Солнце садилось над Темзой, распространяя по поверхности воды медную патину. Лодочники на быстрых лодках и тихоходных баржах занимались своим обычным делом, перевозя грузы и людей вдоль берега, на котором выстроились жилые дома и лавки. На противоположном берегу начинался Саутуарк – район Лондона, где были сосредоточены городские публичные дома и купальни.
Хотя Фульк уже не раз приезжал в столицу, на стороне Саутуарка ему прежде бывать не доводилось, и он с интересом озирался по сторонам. Выйдя из лодки на берег, он поднялся по деревянной лестнице к беленому кирпичному дому, выходящему фасадом к реке. Здания, стоящие по обеим сторонам, были похожи друг на друга и несли один и тот же отпечаток зажиточности. У каждого дома обязательно имелся просторный внутренний двор. В конце улицы находилась харчевня, где бойко торговали пирожками с мясом и горячими оладьями.
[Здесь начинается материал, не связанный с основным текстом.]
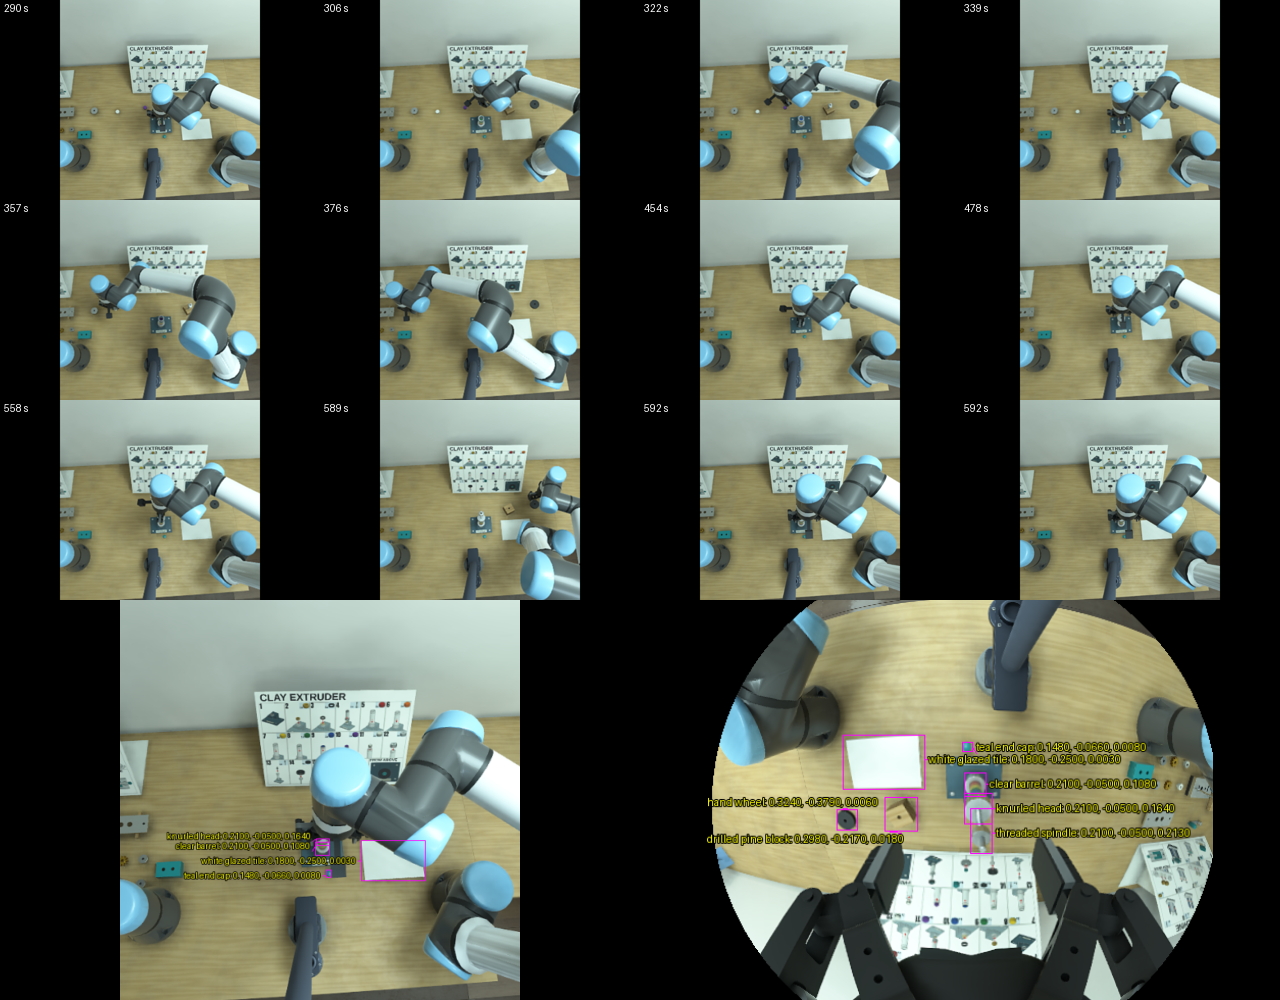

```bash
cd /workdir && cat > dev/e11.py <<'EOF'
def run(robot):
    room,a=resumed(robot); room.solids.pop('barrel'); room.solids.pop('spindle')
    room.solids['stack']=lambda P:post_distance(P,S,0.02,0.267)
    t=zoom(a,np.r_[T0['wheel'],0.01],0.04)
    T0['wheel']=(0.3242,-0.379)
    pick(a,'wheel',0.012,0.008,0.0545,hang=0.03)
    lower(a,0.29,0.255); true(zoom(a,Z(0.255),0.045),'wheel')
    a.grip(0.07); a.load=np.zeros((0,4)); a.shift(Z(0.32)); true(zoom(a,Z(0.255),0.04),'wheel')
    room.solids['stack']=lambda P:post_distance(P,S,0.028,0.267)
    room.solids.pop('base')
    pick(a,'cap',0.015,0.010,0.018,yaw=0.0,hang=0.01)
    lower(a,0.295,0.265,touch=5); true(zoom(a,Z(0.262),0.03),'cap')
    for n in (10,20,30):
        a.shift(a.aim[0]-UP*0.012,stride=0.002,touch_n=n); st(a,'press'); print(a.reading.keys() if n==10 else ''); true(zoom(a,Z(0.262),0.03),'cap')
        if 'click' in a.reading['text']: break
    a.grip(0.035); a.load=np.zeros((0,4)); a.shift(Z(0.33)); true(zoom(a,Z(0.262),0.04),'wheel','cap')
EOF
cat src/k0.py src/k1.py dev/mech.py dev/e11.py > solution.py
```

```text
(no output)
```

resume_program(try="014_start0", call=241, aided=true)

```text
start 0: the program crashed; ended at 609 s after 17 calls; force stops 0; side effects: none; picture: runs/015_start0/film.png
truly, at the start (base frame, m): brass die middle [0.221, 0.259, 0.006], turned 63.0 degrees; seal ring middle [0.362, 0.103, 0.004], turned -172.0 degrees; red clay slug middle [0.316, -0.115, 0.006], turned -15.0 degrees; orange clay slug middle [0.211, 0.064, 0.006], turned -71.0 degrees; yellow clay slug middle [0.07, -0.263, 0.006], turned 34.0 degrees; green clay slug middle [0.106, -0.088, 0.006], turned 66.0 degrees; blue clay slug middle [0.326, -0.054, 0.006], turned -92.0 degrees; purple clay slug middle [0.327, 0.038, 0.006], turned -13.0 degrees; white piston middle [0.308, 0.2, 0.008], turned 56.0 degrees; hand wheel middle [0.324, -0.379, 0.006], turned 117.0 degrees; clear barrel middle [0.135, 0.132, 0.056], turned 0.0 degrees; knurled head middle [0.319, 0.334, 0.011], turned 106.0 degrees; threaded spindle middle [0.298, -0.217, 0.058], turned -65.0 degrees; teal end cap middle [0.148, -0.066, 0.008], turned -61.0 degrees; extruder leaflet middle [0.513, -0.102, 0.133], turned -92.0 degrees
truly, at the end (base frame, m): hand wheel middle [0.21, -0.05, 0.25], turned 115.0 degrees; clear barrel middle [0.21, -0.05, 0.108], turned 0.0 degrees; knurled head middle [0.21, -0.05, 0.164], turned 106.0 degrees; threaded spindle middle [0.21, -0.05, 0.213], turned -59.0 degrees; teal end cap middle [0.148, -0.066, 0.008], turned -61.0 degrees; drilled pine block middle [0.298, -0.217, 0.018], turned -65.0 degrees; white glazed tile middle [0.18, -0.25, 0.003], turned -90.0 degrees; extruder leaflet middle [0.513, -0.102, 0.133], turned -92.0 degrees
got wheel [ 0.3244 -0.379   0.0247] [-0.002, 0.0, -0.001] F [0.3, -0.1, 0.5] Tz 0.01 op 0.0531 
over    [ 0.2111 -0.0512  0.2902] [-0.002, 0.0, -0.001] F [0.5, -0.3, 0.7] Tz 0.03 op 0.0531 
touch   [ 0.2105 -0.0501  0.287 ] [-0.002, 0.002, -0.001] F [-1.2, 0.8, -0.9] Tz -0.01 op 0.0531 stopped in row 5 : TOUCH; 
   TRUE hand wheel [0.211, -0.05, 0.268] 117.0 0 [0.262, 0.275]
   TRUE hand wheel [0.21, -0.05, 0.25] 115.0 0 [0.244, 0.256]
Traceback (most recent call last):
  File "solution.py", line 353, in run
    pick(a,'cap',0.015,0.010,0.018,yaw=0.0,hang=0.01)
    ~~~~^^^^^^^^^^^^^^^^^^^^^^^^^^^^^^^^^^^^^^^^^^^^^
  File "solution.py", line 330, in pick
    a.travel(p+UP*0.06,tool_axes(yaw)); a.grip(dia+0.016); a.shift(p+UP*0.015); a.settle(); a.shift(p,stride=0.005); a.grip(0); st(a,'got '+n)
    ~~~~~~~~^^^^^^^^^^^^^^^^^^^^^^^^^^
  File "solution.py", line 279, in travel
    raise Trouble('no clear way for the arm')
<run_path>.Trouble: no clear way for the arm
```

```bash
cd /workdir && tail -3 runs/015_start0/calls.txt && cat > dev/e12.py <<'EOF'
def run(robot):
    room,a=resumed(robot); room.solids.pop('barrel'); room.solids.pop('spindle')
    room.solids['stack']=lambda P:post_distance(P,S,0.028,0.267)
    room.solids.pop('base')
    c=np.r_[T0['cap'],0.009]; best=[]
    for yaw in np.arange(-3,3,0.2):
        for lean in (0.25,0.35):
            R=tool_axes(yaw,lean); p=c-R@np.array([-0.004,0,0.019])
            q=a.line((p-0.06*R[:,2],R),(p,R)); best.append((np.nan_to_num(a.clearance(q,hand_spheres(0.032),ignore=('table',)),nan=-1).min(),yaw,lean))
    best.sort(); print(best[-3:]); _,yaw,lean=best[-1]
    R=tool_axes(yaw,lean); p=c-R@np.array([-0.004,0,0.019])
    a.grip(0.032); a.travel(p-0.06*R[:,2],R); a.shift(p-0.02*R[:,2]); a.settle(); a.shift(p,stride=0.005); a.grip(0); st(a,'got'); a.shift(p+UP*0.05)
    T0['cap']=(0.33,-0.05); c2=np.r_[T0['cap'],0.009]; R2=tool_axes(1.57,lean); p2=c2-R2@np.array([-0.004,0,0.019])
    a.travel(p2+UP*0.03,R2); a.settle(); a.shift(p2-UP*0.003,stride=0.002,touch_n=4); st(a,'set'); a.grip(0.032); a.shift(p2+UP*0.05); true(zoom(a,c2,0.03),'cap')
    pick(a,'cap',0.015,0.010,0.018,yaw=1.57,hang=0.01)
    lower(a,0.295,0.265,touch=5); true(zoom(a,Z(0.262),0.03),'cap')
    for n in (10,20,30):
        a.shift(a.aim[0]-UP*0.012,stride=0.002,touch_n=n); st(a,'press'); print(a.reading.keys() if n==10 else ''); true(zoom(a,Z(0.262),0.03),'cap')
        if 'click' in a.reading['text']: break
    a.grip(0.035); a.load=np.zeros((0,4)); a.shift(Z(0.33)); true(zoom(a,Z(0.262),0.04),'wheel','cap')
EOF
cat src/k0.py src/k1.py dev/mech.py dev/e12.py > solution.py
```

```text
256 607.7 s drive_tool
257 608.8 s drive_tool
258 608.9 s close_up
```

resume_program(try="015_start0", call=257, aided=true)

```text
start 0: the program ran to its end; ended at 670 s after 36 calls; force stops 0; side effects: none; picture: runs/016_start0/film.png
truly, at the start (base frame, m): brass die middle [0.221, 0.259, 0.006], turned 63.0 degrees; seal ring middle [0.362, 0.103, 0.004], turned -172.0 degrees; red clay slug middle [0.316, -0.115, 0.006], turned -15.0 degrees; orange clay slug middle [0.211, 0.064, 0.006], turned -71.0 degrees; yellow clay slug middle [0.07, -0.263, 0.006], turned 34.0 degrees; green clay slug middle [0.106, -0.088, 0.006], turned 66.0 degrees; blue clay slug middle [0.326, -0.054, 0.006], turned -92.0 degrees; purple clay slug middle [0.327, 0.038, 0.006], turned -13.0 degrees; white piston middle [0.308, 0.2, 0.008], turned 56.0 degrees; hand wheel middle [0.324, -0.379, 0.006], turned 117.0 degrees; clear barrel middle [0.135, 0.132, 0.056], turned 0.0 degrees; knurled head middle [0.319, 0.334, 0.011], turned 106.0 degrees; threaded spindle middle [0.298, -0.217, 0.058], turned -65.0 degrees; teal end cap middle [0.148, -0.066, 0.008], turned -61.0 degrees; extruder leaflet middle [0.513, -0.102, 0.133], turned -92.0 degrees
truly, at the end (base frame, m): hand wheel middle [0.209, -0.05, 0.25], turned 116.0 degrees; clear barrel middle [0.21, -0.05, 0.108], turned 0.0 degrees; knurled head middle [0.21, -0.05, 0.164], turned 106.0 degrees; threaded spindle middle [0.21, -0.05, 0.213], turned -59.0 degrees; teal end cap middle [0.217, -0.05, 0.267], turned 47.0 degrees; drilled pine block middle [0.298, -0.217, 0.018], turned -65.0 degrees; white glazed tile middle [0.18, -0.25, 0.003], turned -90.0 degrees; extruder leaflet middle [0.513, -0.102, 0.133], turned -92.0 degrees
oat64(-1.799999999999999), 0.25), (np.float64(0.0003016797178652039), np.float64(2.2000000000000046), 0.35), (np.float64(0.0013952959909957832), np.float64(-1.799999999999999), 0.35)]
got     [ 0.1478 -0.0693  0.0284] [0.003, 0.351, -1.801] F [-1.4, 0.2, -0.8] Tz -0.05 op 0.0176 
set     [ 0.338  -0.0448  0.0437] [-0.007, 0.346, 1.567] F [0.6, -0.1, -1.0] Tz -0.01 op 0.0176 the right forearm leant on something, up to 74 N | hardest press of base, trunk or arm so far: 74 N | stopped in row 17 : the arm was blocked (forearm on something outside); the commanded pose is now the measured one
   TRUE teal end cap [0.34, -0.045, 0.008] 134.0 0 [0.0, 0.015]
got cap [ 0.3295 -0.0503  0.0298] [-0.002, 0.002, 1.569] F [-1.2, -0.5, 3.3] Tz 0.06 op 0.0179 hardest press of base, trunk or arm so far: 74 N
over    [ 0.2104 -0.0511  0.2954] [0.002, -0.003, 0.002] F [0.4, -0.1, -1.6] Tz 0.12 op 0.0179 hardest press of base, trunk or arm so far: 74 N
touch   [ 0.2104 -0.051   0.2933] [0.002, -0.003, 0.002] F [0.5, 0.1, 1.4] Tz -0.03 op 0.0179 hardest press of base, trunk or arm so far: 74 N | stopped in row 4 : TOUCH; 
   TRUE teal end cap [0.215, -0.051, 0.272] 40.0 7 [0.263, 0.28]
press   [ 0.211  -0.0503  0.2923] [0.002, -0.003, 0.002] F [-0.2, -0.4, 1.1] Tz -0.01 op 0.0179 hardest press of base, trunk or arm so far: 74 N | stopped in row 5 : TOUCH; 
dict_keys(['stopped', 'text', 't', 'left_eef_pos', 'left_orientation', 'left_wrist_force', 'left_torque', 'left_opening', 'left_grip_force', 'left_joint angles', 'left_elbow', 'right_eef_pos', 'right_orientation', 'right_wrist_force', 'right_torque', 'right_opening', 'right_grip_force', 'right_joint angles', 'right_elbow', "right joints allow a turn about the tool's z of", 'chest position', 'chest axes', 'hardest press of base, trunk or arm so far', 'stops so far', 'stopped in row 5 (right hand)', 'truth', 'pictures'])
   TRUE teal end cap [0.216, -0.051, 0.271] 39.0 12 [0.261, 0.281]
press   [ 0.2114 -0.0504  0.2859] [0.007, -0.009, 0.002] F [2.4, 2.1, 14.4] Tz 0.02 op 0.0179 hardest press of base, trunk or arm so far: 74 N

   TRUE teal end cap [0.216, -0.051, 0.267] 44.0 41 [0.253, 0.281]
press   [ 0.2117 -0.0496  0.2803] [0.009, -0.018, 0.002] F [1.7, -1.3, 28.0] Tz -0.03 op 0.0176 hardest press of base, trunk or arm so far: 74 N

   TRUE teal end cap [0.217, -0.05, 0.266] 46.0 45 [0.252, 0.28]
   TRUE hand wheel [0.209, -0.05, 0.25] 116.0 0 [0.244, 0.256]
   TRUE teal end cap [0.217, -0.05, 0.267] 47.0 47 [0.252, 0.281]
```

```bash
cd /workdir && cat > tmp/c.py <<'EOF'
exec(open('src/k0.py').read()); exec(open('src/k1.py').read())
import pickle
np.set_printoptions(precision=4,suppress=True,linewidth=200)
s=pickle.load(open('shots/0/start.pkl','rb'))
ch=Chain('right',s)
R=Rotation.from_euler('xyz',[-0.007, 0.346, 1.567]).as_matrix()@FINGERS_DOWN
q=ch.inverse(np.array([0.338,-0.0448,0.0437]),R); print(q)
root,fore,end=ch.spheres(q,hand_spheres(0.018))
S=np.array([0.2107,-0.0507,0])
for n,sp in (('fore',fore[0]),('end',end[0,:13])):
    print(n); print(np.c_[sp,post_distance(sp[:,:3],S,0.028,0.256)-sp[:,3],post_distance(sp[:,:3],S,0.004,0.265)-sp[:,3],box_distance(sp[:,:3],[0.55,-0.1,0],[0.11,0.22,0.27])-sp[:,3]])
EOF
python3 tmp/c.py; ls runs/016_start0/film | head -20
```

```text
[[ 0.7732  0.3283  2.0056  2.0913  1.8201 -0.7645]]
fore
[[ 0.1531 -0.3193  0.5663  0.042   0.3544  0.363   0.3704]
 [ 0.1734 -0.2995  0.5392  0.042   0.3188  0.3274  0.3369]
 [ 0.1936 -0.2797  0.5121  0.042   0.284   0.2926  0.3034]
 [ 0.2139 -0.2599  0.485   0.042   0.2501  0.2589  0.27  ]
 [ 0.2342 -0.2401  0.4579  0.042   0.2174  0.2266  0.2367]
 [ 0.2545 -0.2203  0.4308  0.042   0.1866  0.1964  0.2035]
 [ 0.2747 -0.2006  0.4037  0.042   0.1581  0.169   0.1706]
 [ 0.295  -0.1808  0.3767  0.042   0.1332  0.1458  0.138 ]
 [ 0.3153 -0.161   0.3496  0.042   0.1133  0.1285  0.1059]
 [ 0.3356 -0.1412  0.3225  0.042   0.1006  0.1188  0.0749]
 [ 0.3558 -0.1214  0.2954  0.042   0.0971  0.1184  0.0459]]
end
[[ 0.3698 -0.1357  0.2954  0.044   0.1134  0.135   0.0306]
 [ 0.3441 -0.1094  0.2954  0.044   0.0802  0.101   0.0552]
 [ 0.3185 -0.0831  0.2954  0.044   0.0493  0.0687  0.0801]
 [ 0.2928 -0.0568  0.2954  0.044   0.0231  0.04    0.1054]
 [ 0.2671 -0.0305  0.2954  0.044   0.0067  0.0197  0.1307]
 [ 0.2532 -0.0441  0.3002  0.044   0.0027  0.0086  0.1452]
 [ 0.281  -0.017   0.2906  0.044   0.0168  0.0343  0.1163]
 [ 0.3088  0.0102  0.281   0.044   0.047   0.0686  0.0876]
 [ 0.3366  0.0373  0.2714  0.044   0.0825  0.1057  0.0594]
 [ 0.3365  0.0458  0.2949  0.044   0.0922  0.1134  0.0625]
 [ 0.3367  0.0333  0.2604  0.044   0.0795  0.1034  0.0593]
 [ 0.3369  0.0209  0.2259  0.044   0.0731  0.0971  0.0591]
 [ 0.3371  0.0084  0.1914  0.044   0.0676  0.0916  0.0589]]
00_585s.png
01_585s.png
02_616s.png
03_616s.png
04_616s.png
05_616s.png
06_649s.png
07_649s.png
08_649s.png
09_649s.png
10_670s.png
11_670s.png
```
Аппетитные запахи волнами подкатывались к Фульку, напоминая, что он не ел с полудня, когда наскоро подкрепился перед дорогой хлебом и сыром.
Приветливая служанка открыла дверь и проводила гостя в хорошо обставленную комнату на первом этаже. Толстый слой свежего тростника на полу посыпали сверху сухим тимьяном и розовыми лепестками. В окна были вставлены стекла, скрепленные свинцовыми узорами. Вдоль стен стояли лакированные сундуки и массивные дубовые скамейки. Стены украшали яркие шерстяные гобелены. Тут было даже зеркало в резной раме из слоновой кости. Фульк смотрел на все это богатство, приоткрыв от удивления рот. Вышла еще одна женщина, забрала у гостя плащ и предложила традиционный кубок вина. По виду она была ровесницей Мод. Две темно-каштановые косы обрамляли ее миловидное личико.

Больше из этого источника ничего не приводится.